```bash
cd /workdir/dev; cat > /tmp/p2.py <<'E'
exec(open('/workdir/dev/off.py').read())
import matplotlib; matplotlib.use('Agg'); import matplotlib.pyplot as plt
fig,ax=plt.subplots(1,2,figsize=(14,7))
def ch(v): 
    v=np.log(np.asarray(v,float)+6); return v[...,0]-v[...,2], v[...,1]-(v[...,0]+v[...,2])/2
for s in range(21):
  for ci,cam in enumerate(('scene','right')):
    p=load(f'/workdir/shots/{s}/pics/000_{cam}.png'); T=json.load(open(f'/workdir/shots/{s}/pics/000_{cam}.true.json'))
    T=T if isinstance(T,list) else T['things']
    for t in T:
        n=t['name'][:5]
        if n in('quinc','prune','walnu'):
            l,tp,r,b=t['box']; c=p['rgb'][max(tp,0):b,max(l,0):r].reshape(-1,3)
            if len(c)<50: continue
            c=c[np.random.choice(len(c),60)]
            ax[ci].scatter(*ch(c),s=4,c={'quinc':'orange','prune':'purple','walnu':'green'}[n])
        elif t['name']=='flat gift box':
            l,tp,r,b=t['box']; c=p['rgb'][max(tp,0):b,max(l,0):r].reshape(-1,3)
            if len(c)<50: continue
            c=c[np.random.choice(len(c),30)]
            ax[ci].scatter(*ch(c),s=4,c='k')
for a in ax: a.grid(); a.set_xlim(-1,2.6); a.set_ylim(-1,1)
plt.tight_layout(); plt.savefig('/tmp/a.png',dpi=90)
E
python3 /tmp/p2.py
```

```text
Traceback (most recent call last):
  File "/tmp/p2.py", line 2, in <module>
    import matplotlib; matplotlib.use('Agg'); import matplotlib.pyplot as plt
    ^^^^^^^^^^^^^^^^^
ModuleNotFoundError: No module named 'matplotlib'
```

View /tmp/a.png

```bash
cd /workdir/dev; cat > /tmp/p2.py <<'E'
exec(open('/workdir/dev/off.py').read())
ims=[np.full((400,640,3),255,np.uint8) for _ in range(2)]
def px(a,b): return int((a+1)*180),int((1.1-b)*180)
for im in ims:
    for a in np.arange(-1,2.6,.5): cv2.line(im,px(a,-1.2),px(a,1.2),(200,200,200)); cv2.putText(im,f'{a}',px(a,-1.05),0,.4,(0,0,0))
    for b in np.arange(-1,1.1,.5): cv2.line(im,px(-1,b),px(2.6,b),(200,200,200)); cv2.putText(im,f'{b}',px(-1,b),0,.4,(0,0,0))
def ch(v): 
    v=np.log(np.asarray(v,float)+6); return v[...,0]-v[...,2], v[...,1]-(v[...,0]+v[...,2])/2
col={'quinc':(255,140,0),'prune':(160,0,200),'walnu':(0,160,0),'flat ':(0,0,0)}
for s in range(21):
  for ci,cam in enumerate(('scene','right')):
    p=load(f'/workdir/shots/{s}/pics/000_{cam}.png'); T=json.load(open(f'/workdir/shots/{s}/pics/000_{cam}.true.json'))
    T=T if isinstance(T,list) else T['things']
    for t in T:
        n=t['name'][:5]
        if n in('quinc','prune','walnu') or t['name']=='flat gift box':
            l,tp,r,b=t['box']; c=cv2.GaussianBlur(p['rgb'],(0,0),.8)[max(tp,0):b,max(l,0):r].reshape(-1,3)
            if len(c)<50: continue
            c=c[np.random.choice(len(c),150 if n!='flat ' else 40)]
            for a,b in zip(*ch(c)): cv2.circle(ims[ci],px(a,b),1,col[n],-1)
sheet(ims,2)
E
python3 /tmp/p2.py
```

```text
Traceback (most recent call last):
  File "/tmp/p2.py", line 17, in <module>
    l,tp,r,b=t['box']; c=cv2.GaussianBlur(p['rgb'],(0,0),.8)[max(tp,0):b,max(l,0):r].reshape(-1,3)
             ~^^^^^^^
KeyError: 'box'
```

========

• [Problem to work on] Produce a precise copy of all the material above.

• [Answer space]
```bash
cd /workdir/dev; cat > /tmp/p2.py <<'E'
exec(open('/workdir/dev/off.py').read())
import matplotlib; matplotlib.use('Agg'); import matplotlib.pyplot as plt
fig,ax=plt.subplots(1,2,figsize=(14,7))
def ch(v): 
    v=np.log(np.asarray(v,float)+6); return v[...,0]-v[...,2], v[...,1]-(v[...,0]+v[...,2])/2
for s in range(21):
  for ci,cam in enumerate(('scene','right')):
    p=load(f'/workdir/shots/{s}/pics/000_{cam}.png'); T=json.load(open(f'/workdir/shots/{s}/pics/000_{cam}.true.json'))
    T=T if isinstance(T,list) else T['things']
    for t in T:
        n=t['name'][:5]
        if n in('quinc','prune','walnu'):
            l,tp,r,b=t['box']; c=p['rgb'][max(tp,0):b,max(l,0):r].reshape(-1,3)
            if len(c)<50: continue
            c=c[np.random.choice(len(c),60)]
            ax[ci].scatter(*ch(c),s=4,c={'quinc':'orange','prune':'purple','walnu':'green'}[n])
        elif t['name']=='flat gift box':
            l,tp,r,b=t['box']; c=p['rgb'][max(tp,0):b,max(l,0):r].reshape(-1,3)
            if len(c)<50: continue
            c=c[np.random.choice(len(c),30)]
            ax[ci].scatter(*ch(c),s=4,c='k')
for a in ax: a.grid(); a.set_xlim(-1,2.6); a.set_ylim(-1,1)
plt.tight_layout(); plt.savefig('/tmp/a.png',dpi=90)
E
python3 /tmp/p2.py
```

```text
Traceback (most recent call last):
  File "/tmp/p2.py", line 2, in <module>
    import matplotlib; matplotlib.use('Agg'); import matplotlib.pyplot as plt
    ^^^^^^^^^^^^^^^^^
ModuleNotFoundError: No module named 'matplotlib'
```

View /tmp/a.png

```bash
cd /workdir/dev; cat > /tmp/p2.py <<'E'
exec(open('/workdir/dev/off.py').read())
ims=[np.full((400,640,3),255,np.uint8) for _ in range(2)]
def px(a,b): return int((a+1)*180),int((1.1-b)*180)
for im in ims:
    for a in np.arange(-1,2.6,.5): cv2.line(im,px(a,-1.2),px(a,1.2),(200,200,200)); cv2.putText(im,f'{a}',px(a,-1.05),0,.4,(0,0,0))
    for b in np.arange(-1,1.1,.5): cv2.line(im,px(-1,b),px(2.6,b),(200,200,200)); cv2.putText(im,f'{b}',px(-1,b),0,.4,(0,0,0))
def ch(v): 
    v=np.log(np.asarray(v,float)+6); return v[...,0]-v[...,2], v[...,1]-(v[...,0]+v[...,2])/2
col={'quinc':(255,140,0),'prune':(160,0,200),'walnu':(0,160,0),'flat ':(0,0,0)}
for s in range(21):
  for ci,cam in enumerate(('scene','right')):
    p=load(f'/workdir/shots/{s}/pics/000_{cam}.png'); T=json.load(open(f'/workdir/shots/{s}/pics/000_{cam}.true.json'))
    T=T if isinstance(T,list) else T['things']
    for t in T:
        n=t['name'][:5]
        if n in('quinc','prune','walnu') or t['name']=='flat gift box':
            l,tp,r,b=t['box']; c=cv2.GaussianBlur(p['rgb'],(0,0),.8)[max(tp,0):b,max(l,0):r].reshape(-1,3)
            if len(c)<50: continue
            c=c[np.random.choice(len(c),150 if n!='flat ' else 40)]
            for a,b in zip(*ch(c)): cv2.circle(ims[ci],px(a,b),1,col[n],-1)
sheet(ims,2)
E
python3 /tmp/p2.py
```

```text
Traceback (most recent call last):
  File "/tmp/p2.py", line 17, in <module>
    l,tp,r,b=t['box']; c=cv2.GaussianBlur(p['rgb'],(0,0),.8)[max(tp,0):b,max(l,0):r].reshape(-1,3)
             ~^^^^^^^
KeyError: 'box'
```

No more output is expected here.